Besides, in just a few years a million bucks is what it will cost to buy a coke.

Photo by borman818.

Comments

  1. says

    Craig,

    You make a good point, but there are two flaws here.

    First, in 40-45 years, your money is only going to be worth about one-fourth of what it is today if inflation continues as it has in the past. That means your $1,000,000 in 40 years is only going to be able to buy what $250,000 can today. Most people can’t retire on $250,000 today unless they live very frugally and can count on a decent pension or Social Security check.

    Second, stock market returns aren’t the same every year – there’s volatility. When you factor that in, you can’t plan on just saving what your formula says – you have to save more.
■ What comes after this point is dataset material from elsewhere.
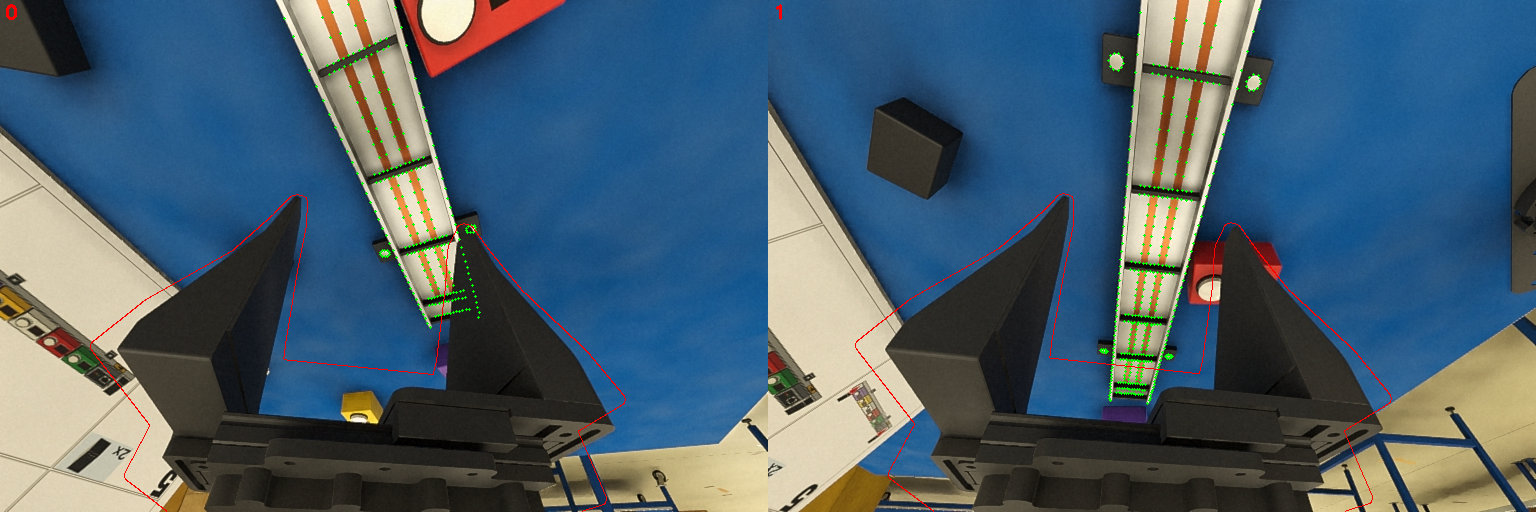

    Combine those facts together, and most young people (under 30) should be saving at least 10-15% of the income amount they’ll need in retirement. That percentage is much higher for older people who are just starting to save. Dave’s advice of saving 15% only works for 30 year olds or younger – or people who were already saving 15% when they were 30 or under.
    .-= Paul Williams @ Provident Planning´s last blog ..Advent Conspiracy: Love All =-.

    • Craig says

      Paul,
      Thanks for you comment and I compleletly agree with both points.
      For the inflcation that is why I said that a million dollars will only buy you a coke anyways. That’s my subtle way to say that your million tomorrow won’t be worth nearly as much as your million today.
      Regarding stock market volitility that is why I said that these numbers are for illustrative purposes only and that the issue is much more complex.
      The basic point is simply a good disciplined early investing plan implemented early in life will offer good returns later in life.

  2. says

    Craig,

    Your basic point was spot on. I just worry that posts like these (or Dave Ramsey’s advice) can lead people to think they shouldn’t be saving very much at all. But the gist is great – starting early makes saving a lot easier.

    I didn’t notice the changes until I saw Jason’s comment, but the site looks great! Did you create your logo, or is that from Pete? :) Looks like his work.